CASH COMPONENT OF LONG-TERM INCENTIVE PLAN
The Company established a reward target for the cash component of the three-year long-term incentive plan (“LTIP”) for fiscal 2014-2016 for each Executive Officer, articulated as a percentage of base pay. Payout targets for the cash component of the long-term incentive plan are detailed in the following table:
| | |
Name of Executive Officer | | Cash Target LTIP Award as a % of Base |
Mr. Gendron | | 50% |
Mr. Weber | | 40% |
Mr. Glass | | 35% |
Mr. Patel | | 35% |
Mr. Preiss | | 35% |
Mr. Rudolph | | 35% |
Mr. Fawzy | | 25% |
For purposes of the LTIP, we assess our performance as measured by Return on Capital and Growth on Net Earnings per Share against the same performance metrics of the other companies in the S&P Mid Cap 400 over the three-year period 2014-2016. Each performance measurement is worth 50% of the award and each is measured separately. Payout triggers in relation to our ranking within the S&P Mid Cap 400 are as follows:
| | |
Performance | | Payout |
At or above 50th percentile | | 50% of target |
At or above 60th percentile | | 100% of target |
At or above 75th percentile | | 200% of target |
OTHER BENEFITS
Our Executive Officers participate in the same health, welfare and retirement benefits as does all of our employee membership. This includes a group health insurance program; life insurance, inclusive of employee life, additional buy-up employee life, optional spouse life, and optional child life; Accidental Death & Dismemberment insurance; Long-Term Disability; Woodward Retirement Savings Plan, inclusive of employee contributions and Company contributions (100% match on the first 3% of employee contributions, 50% on the next 3% of employee contributions, capped at a total Company match of 4.5% of base salary); Woodward Stock Plan after two years’

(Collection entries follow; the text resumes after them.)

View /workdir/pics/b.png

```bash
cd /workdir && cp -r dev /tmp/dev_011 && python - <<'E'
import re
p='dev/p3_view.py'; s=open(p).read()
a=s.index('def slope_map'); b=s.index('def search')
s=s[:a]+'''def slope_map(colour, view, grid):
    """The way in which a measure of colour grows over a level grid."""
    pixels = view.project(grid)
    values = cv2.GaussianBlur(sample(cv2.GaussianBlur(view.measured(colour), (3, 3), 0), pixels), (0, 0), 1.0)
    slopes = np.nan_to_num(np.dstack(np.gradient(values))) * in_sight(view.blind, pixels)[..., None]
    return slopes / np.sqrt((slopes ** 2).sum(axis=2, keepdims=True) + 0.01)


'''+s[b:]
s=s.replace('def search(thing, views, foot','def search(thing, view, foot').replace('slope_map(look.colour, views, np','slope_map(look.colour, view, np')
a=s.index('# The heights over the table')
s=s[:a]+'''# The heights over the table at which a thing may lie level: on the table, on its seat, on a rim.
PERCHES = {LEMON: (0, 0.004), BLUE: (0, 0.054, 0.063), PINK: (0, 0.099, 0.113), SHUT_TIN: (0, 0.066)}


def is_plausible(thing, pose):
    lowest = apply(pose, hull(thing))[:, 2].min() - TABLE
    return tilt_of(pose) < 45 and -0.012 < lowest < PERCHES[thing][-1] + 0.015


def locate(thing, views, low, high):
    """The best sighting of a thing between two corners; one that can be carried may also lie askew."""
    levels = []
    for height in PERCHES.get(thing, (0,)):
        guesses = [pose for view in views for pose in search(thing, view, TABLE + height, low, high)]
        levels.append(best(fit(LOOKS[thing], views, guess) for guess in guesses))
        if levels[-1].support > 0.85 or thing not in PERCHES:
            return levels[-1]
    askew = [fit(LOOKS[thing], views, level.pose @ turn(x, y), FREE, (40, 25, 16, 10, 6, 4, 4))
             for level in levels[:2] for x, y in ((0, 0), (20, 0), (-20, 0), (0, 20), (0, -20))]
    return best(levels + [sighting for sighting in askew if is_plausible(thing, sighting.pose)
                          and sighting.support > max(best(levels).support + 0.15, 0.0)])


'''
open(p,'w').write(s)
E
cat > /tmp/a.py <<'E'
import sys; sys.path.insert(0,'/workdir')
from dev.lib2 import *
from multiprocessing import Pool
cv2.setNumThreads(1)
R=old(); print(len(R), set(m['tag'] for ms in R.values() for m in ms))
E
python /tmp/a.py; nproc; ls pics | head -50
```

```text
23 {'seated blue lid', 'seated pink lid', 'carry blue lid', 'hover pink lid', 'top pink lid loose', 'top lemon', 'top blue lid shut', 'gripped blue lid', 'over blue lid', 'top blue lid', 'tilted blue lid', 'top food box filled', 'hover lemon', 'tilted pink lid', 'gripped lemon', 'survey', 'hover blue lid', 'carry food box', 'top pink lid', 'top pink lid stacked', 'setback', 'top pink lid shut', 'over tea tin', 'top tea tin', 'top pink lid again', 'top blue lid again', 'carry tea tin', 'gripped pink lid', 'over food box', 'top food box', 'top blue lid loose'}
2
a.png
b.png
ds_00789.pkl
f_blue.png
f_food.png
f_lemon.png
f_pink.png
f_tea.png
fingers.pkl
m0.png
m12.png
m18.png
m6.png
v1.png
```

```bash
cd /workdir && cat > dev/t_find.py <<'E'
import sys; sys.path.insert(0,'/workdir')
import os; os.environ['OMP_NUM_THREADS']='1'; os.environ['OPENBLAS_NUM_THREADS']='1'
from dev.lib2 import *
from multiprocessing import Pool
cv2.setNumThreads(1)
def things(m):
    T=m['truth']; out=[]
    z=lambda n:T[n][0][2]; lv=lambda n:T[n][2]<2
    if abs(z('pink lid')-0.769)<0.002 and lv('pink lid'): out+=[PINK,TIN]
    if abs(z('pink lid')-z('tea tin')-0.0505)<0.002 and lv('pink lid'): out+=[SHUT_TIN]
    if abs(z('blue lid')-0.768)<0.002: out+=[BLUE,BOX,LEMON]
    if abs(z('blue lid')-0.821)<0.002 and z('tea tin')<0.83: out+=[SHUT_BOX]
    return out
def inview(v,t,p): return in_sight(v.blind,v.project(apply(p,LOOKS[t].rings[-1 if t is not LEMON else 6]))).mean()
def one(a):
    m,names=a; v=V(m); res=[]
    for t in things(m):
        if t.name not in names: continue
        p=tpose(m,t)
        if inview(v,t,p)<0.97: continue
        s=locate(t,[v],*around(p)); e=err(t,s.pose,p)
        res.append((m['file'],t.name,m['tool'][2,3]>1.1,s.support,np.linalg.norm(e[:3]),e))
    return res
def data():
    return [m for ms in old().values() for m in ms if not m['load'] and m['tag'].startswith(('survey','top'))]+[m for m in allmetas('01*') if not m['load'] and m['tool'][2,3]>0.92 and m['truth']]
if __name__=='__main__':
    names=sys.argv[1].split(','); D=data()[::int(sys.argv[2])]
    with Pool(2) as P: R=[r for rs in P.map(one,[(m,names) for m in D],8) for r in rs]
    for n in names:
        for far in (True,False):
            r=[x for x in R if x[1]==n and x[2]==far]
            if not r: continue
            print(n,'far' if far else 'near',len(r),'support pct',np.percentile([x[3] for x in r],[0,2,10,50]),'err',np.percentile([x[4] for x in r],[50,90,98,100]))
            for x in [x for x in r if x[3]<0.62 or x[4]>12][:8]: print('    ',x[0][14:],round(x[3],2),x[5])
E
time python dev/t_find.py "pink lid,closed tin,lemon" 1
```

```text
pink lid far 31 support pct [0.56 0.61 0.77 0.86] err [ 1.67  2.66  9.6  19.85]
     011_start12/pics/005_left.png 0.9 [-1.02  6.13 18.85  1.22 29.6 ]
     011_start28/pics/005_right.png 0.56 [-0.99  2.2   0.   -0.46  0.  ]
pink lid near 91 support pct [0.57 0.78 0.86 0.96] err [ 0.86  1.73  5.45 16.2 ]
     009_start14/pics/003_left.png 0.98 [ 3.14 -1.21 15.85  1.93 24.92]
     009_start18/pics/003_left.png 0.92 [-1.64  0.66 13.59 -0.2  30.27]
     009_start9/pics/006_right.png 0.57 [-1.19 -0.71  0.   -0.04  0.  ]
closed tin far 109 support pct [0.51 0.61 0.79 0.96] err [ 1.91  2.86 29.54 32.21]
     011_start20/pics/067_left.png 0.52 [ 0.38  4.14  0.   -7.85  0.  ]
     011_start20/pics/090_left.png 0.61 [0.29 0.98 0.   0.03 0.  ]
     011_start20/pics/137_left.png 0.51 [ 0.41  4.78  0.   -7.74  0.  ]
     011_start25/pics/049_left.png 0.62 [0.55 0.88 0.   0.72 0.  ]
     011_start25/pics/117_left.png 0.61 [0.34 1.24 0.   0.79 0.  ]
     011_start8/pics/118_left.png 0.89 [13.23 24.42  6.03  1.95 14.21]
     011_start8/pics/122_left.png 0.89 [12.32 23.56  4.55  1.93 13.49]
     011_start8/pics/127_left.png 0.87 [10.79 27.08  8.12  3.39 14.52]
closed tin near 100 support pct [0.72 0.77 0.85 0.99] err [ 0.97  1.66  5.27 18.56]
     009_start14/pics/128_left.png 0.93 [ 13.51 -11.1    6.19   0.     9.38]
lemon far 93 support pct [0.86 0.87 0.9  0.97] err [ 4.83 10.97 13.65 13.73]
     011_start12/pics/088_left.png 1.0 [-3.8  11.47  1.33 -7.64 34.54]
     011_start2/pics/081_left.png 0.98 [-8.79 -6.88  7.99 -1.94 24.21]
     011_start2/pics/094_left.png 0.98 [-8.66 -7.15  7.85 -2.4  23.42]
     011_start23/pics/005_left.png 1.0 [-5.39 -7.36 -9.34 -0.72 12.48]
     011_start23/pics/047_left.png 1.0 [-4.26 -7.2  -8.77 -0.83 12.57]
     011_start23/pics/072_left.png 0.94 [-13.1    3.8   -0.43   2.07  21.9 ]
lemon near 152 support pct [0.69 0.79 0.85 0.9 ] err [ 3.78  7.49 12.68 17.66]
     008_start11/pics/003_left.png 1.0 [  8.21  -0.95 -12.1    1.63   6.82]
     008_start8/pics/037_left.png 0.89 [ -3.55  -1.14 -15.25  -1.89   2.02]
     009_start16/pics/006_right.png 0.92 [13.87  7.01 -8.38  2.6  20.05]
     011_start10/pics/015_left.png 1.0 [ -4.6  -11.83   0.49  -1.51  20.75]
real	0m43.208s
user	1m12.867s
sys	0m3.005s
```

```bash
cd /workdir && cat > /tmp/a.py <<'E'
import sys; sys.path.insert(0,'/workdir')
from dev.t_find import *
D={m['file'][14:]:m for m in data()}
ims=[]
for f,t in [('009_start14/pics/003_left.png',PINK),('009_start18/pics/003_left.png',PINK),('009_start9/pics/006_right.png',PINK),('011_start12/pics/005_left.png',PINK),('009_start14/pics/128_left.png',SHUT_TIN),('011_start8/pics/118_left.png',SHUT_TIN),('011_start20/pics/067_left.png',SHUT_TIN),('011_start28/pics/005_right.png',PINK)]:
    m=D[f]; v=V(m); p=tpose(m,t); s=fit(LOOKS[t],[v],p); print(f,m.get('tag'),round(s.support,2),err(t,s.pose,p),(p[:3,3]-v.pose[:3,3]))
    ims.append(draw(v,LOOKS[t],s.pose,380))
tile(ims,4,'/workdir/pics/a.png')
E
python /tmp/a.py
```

employment (Company contribution of 5% of base wages); Retirement Income Plan (Company contribution of 1.5% of eligible wages, and 0.1% for each year of additional service). The Retirement Income Plan was frozen as of September 30, 2003, with prior participants grandfathered and closed to new participants.
All plans are subject to applicable IRS limitations. Supplemental matches and contributions are made for the Retirement Savings Plan, the Woodward Stock Plan, and the grandfathered Retirement Income Plan.
Our Executive Officers are also eligible to participate in a deferred compensation plan, the Executive Benefit Plan (“EBP”). This plan is also available to other key leaders and to members of our Board of Directors. Employee participants are able to defer up to 50% of base pay, and up to 100% of any incentive payments.
WHERE MORE INFORMATION CAN BE FOUND
Each of the plans and agreements mentioned herein are discussed further annually in our Notice of Annual Meeting of Shareholders and Proxy Statement as filed with the Securities and Exchange Commission (“SEC”). Our Proxy Statement can be found on our website at www.woodward.com and at the SEC’s website at www.sec.gov.